White Balance: EIGHT White Balance settings including Shade and Manual gray card as well as Auto, Daylight, Cloudy, Incandescent and two Fluorescent settings. These are all very important to getting good color and are much better than the paltry offerings of most other compacts. Manual White balance works marvelously and can be set to a gray card with only two button pushes, including the shutter release, better than any other camera. Even slicker, the camera includes a special phony RAW mode which allows you to select any image and change it's white balance and save the result as a new, corrected image! More here in general and here specifically about the correction trick.

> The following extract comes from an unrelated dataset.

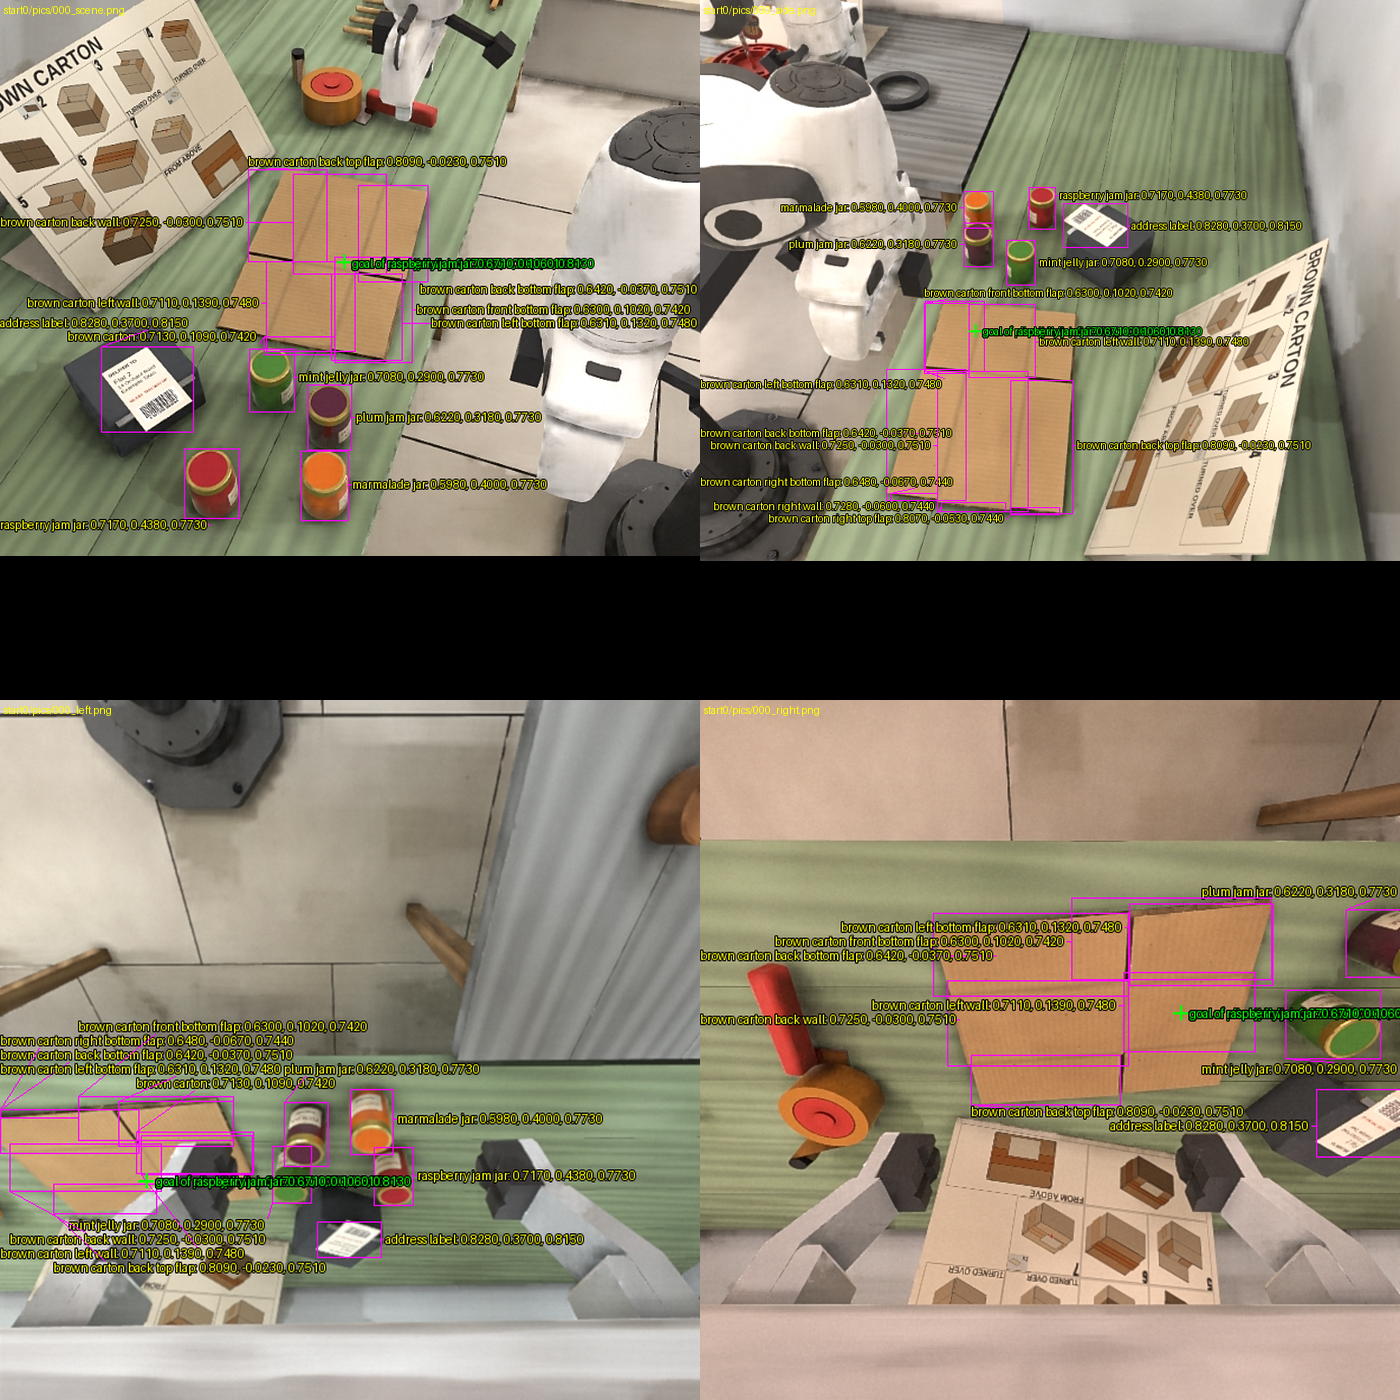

Memory: SD memory cards, none included. I use a 1GB 32x Lexar card I got here and it works great, capable of storing something crazy like 434 images at full resolution at the normal setting. You can get as few as 221 at the FINE 3,072 setting, or 10,000 at the economy 640 x 480 setting. The 640 x 480 setting is all you need for the internet and email, so you could store a lifetime of snaps on one postage-stamp sized card if you never intended to print them.

The EX-Z750 includes an additional 8.3 MB of permanent built-in memory instead of a throwaway SD card. Therefore the Z750 can record images, movies or sound without a card and also plays some neat tricks with all this memory. This is great for spy use since you can hand all your memory cards to the guard when entering a sensitive facility and shoot away with this little camera that fits undetected in your pocket.

More on memory here.

Battery: Tiny NP-40 lithium ion rechargeable good for hundreds of shots. 1,240 mAH, 3.7V. Mine weighs 1 oz or 25 g and measures 38mm square and 9mm thick, three gold terminals. Casio's specified weight is heavier. More here.

Operating Temperature: The camera and battery are each rated for use between 32º and 104ºF (0º - 40º C). More here.

Cases: It comes with no case. You can get different kinds of cute little Casio brand cases here, here and here for about $15 to 20. Personally I just drop the camera into my pocket; it's smaller than my cell phone.